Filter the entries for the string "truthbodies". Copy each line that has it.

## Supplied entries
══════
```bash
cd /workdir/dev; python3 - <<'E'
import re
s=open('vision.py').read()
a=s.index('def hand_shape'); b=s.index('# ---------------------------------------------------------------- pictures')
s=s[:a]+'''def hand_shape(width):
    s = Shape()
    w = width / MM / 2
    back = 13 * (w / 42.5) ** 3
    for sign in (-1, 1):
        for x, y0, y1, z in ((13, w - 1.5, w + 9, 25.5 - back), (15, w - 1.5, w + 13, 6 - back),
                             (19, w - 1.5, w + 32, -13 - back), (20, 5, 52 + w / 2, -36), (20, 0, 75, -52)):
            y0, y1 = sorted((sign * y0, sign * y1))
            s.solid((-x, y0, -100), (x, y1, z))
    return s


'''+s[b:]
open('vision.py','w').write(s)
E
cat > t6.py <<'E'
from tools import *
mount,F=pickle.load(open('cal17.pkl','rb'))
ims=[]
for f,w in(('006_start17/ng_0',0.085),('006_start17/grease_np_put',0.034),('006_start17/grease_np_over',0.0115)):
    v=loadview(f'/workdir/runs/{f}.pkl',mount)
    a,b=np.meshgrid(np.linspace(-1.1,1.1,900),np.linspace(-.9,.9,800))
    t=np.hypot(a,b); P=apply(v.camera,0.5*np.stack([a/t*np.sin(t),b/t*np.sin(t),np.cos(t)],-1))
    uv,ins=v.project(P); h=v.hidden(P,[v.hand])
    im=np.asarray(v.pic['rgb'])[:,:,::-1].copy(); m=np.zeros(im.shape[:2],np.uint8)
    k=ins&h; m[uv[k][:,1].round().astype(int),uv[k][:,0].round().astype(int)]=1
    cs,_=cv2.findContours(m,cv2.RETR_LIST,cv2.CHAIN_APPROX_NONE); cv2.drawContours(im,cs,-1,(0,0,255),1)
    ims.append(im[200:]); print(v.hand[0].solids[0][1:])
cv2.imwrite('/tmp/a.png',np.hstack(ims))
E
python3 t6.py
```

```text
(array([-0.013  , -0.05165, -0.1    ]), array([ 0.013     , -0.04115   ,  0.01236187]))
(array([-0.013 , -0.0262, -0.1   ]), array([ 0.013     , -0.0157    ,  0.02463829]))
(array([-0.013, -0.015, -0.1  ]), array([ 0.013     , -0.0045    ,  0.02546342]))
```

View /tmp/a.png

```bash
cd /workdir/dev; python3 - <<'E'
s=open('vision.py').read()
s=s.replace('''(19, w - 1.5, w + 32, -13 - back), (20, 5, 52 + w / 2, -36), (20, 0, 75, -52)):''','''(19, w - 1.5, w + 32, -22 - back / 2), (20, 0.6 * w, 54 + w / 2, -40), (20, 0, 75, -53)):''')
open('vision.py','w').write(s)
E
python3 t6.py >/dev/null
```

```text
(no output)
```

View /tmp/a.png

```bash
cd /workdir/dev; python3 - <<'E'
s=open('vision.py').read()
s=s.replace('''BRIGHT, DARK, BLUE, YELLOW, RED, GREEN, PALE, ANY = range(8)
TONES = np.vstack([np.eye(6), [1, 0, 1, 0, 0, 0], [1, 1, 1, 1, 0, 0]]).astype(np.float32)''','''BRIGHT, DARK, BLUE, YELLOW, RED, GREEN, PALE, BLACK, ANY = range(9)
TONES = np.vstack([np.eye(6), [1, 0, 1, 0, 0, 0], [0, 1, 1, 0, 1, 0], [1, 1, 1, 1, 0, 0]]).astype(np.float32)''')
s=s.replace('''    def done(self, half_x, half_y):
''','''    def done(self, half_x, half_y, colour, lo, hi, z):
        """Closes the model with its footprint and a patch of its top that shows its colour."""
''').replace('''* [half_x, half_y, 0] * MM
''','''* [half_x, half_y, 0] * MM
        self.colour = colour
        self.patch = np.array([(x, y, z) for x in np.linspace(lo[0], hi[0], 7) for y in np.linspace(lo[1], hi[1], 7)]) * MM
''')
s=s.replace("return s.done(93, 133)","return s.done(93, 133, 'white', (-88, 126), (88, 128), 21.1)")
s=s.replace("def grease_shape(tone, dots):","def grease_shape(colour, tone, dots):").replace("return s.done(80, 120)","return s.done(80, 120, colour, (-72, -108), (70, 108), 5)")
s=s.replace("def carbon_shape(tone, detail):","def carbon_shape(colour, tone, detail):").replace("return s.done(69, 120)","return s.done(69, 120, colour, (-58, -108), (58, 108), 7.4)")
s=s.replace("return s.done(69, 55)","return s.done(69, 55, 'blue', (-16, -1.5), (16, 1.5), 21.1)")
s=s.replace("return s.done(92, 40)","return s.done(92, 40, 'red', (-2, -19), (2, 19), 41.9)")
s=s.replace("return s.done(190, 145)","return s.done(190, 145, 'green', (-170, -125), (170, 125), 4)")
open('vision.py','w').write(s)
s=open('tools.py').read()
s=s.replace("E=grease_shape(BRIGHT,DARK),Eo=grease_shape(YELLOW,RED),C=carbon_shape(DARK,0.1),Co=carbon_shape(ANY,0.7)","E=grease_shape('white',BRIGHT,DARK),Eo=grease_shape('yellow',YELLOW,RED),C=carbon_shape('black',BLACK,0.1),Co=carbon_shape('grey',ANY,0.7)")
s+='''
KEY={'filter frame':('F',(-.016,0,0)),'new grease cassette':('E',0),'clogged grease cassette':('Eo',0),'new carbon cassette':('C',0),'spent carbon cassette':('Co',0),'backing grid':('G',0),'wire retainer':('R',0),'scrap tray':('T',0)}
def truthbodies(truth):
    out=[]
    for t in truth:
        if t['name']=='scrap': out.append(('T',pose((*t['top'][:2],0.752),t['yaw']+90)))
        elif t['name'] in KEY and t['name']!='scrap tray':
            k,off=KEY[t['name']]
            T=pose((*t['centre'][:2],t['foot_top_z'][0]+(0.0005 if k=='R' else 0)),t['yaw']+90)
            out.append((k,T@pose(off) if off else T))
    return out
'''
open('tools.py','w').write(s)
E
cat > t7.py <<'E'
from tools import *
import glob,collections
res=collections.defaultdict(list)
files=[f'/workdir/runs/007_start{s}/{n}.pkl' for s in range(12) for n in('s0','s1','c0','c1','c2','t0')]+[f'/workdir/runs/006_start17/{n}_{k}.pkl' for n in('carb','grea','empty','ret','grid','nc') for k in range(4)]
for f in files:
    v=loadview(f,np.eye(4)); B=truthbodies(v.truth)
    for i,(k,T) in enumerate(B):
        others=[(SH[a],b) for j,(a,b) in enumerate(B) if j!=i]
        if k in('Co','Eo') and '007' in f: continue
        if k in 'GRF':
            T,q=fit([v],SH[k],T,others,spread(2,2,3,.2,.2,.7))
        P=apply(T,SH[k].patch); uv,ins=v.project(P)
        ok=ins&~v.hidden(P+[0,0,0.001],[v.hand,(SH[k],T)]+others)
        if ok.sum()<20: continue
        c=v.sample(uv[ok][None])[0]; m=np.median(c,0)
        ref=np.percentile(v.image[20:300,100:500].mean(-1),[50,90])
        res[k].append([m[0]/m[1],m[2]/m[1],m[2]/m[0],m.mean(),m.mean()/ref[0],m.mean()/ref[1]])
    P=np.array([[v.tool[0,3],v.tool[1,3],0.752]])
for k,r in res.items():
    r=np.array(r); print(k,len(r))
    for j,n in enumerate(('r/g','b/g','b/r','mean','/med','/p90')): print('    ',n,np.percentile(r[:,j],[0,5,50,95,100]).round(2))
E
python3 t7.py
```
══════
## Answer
def truthbodies(truth):
    v=loadview(f,np.eye(4)); B=truthbodies(v.truth)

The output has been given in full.